Rappelons préalablement les contours de ce régime trop souvent méconnu de dirigeants pourtant susceptibles d’en subir lourdement les conséquences.
À l’instar d’un cautionnement, l’aval est un engagement donné par une personne (nommée avaliste, avaliseur ou donneur d’aval) qui garantit l’exécution de l’engagement d’un débiteur.
La différence importante avec l’engagement de caution réside dans le fait que l’aval vise à garantir le paiement d’une lettre de change, d’un chèque ou d’un billet à ordre et non d’un prêt.
Il s’agit donc d’une garantie intervenant spécifiquement en matière cambiaire.
L’aval peut ainsi être donné au profit de toute personne obligée par les liens du change et garantir l’engagement du tiré accepteur, du tireur, d’un endosseur, ou encore d’un autre avaliseur.
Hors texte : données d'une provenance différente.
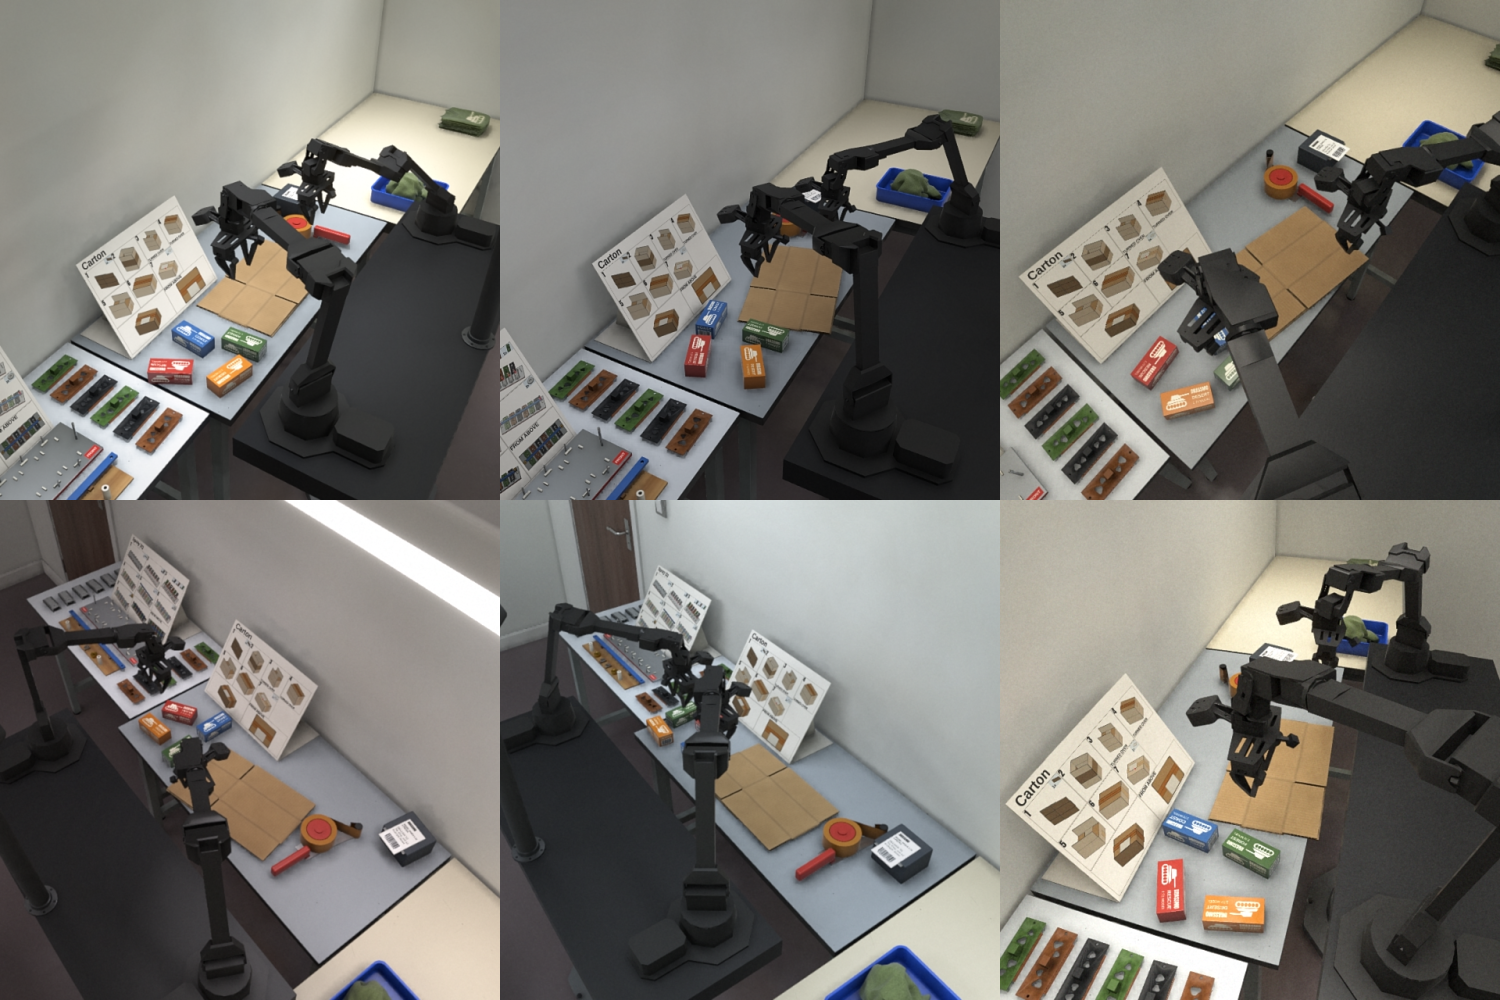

Or, en raison de ses impératifs de célérité et d’efficience, le droit cambiaire est particulièrement énergique et dérogatoire au droit commun.
À ce titre, sans prétendre à l’exhaustivité, il sera en premier lieu rappelé que le formalisme probatoire édicté par l’article 1376 du Code civil, notamment applicable au cautionnement, est sans effet sur l’aval.
En effet, il résulte des articles L. 511-21 et L. 512-4 du Code de commerce qu’une simple signature de l’avaliste apposée sur le billet à ordre sous la mention « bon pour aval » suffit à offrir en gage l’intégralité de son patrimoine et de ses revenus au créancier.
En pratique, il n’est ainsi pas rare que le signataire n’ait pas pleinement pris conscience de la portée de l’engagement donné par l’apposition de signature sous cette mention sibylline.
En second lieu, il convient d’ajouter à cela un autre aspect tout aussi redoutable du régime lorsque le billet à ordre est régularisé par le dirigeant d’une société.
La Cour de cassation2 considère en effet que ce dernier, par sa signature, devient avaliste à titre personnel et non en tant que représentant de la personne morale puisque celle-ci ne peut pas être tout à la fois souscripteur et avaliste du billet à ordre.
Ainsi en pratique, en signant par deux fois le billet à ordre sans autre précision, le dirigeant se trouve personnellement garant de la dette de la société qu’il représente.
Par suite, les outils généralement employés par les praticiens pour le défendre s’avèrent totalement inefficaces en raison de la nature cambiaire de l’engagement.
L’avaliste n’est ainsi pas fondé à se prévaloir des mentions manuscrites, exigées ad validitatem par le Code de la consommation à propos du cautionnement, pas plus qu’il ne peut invoquer le devoir de mise en garde du banquier ou la disproportion de son engagement comme en matière de cautionnement.
Le dirigeant se trouve ainsi totalement démuni face aux dettes initialement contractées par sa société.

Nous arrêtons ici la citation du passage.